Today’s Schedule

Here is a “rough estimate” of the schedule for today’s votes in the House of Representatives, from CBS:

2 p.m.: The House will debate for one hour the rules of debate for the reconciliation bill and the Senate bill.
3 p.m.: The House will vote to end debate and vote on the rules of the debate.
3:15 p.m.: The House will debate the reconciliation package for two hours.
5:15 p.m.: The House will vote on the reconciliation package.
5:30 p.m.: The House will debate for 15 minutes on a Republican substitute and then vote on the substitute.
6 p.m.: The House will vote on the final reconciliation package.
6:15 p.m.: If the reconciliation bill passes, the House will immediately vote on the Senate bill, without debate.

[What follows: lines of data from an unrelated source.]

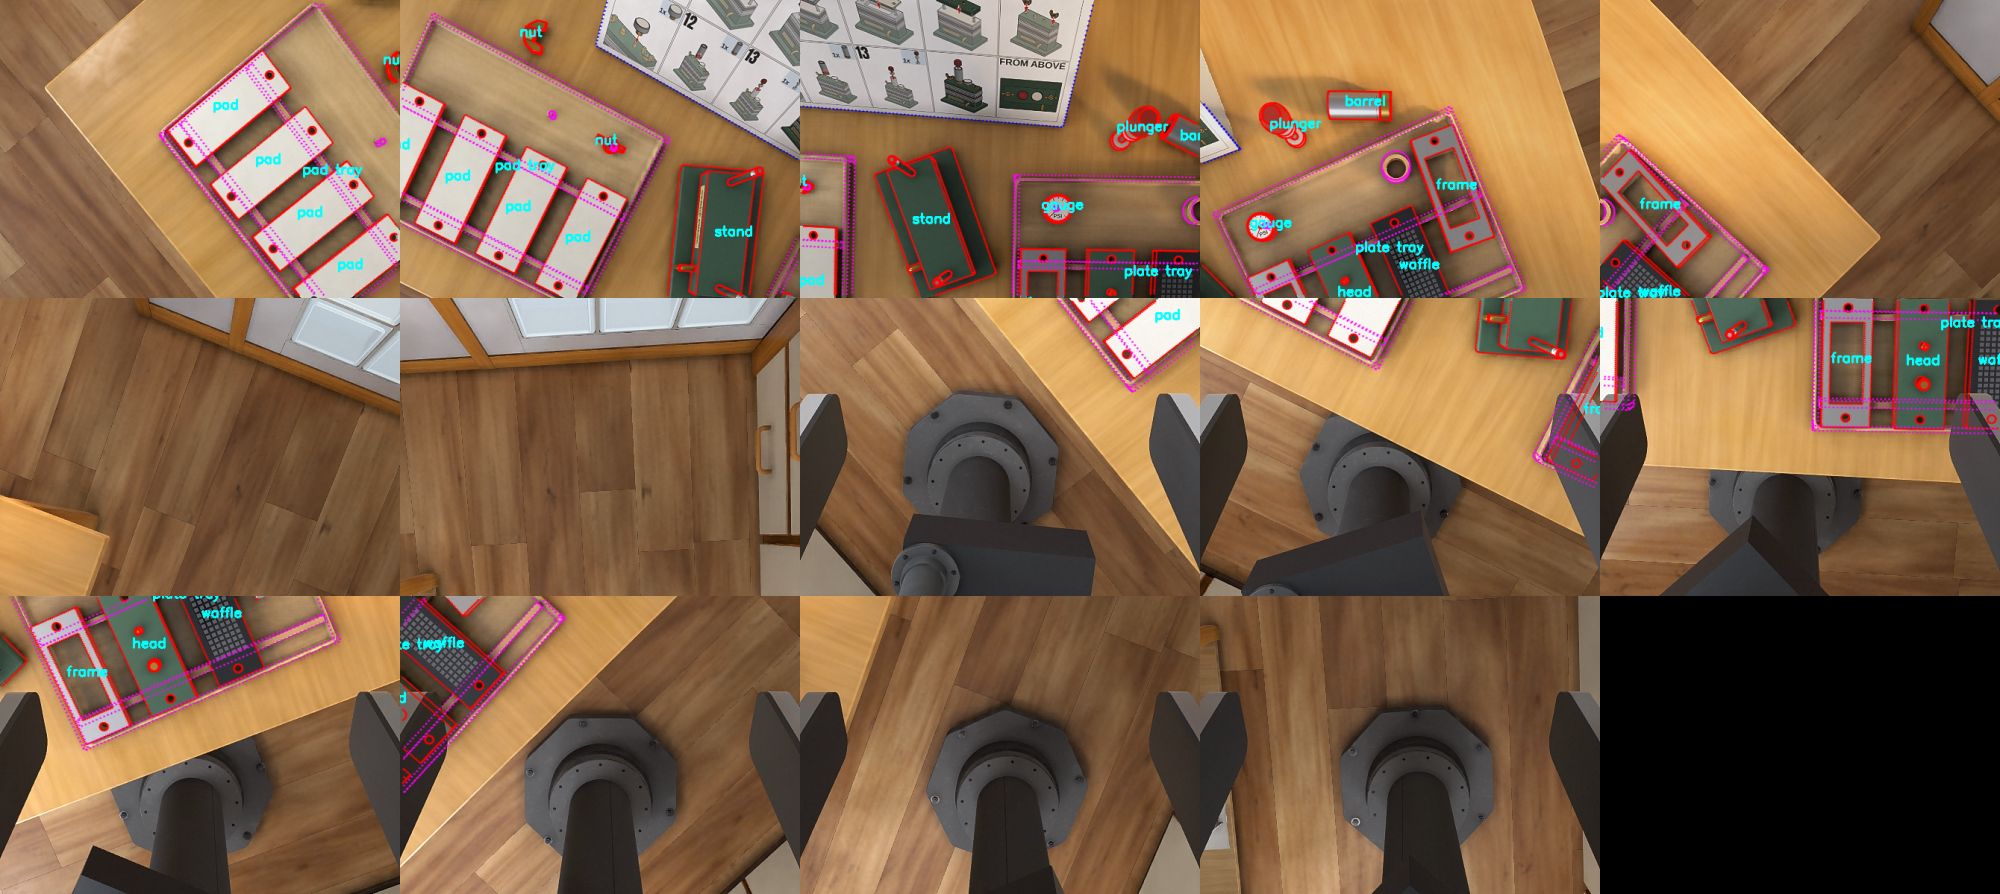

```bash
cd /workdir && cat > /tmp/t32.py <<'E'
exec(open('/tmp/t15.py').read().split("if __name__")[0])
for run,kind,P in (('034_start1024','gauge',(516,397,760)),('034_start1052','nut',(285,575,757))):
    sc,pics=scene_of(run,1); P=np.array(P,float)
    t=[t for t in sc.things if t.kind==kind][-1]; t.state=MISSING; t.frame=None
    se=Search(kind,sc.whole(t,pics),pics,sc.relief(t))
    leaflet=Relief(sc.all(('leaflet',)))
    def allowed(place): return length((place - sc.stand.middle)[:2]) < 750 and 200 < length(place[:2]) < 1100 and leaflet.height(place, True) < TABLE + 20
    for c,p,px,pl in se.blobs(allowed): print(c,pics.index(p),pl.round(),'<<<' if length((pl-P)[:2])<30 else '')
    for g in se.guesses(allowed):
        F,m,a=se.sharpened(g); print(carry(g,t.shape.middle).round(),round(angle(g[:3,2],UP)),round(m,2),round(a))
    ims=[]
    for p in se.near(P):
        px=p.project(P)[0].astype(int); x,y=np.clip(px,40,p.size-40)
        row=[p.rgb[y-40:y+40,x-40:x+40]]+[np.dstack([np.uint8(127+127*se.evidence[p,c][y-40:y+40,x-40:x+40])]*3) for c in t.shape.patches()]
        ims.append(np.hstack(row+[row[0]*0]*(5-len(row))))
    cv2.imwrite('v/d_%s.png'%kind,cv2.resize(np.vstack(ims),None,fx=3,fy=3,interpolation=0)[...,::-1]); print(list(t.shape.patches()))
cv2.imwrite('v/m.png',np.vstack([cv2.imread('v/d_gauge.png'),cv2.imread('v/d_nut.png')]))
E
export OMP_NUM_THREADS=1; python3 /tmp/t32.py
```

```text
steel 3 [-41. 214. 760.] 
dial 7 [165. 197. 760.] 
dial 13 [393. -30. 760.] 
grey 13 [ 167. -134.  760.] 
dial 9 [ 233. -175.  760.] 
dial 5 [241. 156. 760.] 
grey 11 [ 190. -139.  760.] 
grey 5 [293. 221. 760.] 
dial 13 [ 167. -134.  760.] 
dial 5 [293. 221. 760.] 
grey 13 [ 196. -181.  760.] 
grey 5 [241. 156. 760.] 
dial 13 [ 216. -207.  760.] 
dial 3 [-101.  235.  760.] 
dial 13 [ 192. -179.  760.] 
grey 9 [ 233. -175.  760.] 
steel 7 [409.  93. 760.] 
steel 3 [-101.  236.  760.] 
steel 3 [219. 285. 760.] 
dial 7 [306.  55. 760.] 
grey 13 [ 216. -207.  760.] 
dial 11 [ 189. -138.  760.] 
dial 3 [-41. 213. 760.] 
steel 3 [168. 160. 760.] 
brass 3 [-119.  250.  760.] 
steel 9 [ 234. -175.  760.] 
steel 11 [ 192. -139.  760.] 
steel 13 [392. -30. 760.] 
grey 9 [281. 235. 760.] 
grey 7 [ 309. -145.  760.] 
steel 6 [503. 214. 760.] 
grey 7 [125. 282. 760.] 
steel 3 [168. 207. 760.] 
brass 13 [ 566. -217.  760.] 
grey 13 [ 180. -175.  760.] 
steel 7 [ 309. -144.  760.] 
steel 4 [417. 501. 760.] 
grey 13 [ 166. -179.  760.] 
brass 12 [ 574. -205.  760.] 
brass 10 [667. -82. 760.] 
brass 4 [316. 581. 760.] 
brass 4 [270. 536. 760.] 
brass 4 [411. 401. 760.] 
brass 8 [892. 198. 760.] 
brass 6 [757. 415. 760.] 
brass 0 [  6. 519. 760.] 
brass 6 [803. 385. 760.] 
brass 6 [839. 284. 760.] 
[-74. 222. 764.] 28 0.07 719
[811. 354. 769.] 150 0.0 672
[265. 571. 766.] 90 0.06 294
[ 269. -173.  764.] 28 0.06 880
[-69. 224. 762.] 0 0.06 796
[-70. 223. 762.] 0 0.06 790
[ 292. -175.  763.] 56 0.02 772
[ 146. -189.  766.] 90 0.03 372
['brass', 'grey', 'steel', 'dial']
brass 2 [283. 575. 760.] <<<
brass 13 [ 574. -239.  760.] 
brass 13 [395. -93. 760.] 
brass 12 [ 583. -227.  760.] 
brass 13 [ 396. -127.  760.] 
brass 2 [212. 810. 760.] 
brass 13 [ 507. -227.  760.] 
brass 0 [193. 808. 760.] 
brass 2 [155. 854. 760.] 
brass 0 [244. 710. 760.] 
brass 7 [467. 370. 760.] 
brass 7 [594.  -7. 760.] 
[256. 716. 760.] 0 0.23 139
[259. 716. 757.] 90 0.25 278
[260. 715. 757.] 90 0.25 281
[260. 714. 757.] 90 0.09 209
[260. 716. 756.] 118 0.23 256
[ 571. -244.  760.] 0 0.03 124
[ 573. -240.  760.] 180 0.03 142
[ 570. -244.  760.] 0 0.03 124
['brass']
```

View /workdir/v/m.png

Presumably, if the schedule starts to lag significantly it means the Democrats still don’t have 216 votes.
UPDATE (by Paul): I’m told that the schedule has been changed:

As of now [around 10:30 a.m.], starting around 1 PM, we will vote in this order: (1) the rule, (2) the Senate bill, (3) a Motion to Recommit the Reconciliation bill (this is the Minority’s last chance to amend the recon bill), and (4) the the Reconciliation bill.
Basically, the order has been flipped from the reports yesterday and we vote on the Senate bill first. While many Democrats would like to vote for the reconciliation package before voting for the Senate bill (and all its special deals), under the Budget Act, a reconciliation bill is meant to reconcile current law — thus the Senate bill has to pass first.